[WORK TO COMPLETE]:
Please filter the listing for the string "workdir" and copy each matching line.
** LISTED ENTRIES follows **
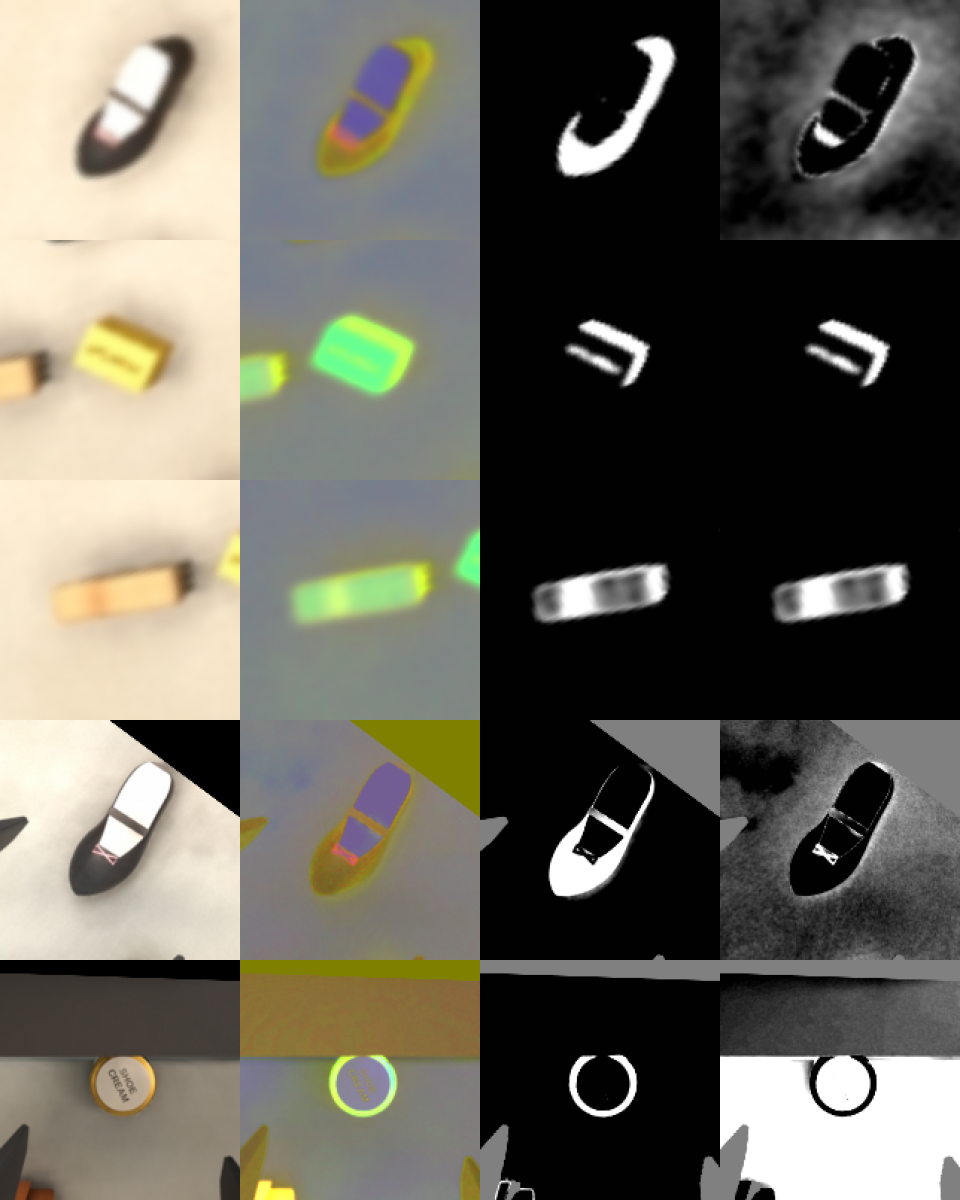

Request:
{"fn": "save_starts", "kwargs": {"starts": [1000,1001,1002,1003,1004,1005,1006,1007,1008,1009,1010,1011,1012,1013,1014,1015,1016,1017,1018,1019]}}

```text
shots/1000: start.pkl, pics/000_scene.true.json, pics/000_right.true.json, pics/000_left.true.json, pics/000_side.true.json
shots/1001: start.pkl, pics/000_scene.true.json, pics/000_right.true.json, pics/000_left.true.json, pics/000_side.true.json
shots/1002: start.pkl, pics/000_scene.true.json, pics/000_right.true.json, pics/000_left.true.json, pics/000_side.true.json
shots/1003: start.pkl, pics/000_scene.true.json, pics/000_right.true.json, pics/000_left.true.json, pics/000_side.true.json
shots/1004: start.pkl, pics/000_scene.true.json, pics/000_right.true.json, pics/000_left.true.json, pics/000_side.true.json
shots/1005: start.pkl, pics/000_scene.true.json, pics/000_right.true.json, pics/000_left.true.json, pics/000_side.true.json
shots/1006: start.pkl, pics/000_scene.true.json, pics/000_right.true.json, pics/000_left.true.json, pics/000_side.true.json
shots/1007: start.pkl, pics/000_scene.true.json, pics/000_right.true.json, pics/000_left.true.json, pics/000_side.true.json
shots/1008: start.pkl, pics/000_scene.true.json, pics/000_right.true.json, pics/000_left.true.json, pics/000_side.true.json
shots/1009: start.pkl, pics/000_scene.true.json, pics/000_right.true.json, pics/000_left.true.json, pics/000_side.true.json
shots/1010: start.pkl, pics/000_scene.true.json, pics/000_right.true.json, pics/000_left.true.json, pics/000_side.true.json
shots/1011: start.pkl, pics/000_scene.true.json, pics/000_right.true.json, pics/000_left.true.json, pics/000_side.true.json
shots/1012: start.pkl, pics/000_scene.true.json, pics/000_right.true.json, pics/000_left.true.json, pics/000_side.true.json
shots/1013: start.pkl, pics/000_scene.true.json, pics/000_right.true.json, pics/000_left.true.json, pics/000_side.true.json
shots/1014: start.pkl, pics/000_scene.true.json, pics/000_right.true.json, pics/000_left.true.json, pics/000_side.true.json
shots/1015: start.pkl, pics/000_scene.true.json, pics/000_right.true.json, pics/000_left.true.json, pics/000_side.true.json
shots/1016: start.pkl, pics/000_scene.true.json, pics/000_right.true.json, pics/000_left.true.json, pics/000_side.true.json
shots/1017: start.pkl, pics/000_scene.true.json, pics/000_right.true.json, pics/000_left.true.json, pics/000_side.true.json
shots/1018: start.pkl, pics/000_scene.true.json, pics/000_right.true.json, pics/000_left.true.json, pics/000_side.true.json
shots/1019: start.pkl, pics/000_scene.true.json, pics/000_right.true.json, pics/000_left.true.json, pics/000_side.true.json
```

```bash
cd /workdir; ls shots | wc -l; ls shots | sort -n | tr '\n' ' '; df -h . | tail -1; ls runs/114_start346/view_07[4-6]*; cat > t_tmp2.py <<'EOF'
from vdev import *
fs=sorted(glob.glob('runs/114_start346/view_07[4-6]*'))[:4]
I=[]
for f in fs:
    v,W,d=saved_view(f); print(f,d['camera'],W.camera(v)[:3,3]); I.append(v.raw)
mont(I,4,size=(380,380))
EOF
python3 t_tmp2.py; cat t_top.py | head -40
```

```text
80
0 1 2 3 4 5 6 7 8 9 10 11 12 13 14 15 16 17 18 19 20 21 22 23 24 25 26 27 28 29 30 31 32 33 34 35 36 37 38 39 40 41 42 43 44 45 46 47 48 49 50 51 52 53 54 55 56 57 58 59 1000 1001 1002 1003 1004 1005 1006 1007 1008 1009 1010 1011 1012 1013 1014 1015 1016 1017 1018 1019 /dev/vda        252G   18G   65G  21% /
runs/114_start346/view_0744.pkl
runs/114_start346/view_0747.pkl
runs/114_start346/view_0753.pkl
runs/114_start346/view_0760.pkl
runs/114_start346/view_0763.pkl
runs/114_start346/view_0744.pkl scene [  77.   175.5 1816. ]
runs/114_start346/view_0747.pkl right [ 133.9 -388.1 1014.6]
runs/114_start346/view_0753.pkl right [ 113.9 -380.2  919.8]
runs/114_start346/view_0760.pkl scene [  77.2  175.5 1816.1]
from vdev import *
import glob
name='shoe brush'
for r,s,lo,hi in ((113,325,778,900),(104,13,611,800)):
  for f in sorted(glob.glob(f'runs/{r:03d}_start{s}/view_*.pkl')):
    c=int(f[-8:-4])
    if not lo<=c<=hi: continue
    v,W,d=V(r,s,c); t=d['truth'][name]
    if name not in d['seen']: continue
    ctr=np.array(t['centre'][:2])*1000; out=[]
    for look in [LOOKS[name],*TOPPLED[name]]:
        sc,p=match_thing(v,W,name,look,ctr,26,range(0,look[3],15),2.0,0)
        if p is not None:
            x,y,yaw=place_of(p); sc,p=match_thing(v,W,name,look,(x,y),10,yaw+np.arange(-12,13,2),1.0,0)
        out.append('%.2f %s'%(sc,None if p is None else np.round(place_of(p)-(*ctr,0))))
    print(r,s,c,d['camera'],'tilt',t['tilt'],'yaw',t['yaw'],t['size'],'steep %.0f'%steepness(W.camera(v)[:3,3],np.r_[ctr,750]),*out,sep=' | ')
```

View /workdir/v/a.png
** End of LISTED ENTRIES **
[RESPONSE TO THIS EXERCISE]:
cd /workdir; ls shots | wc -l; ls shots | sort -n | tr '\n' ' '; df -h . | tail -1; ls runs/114_start346/view_07[4-6]*; cat > t_tmp2.py <<'EOF'
View /workdir/v/a.png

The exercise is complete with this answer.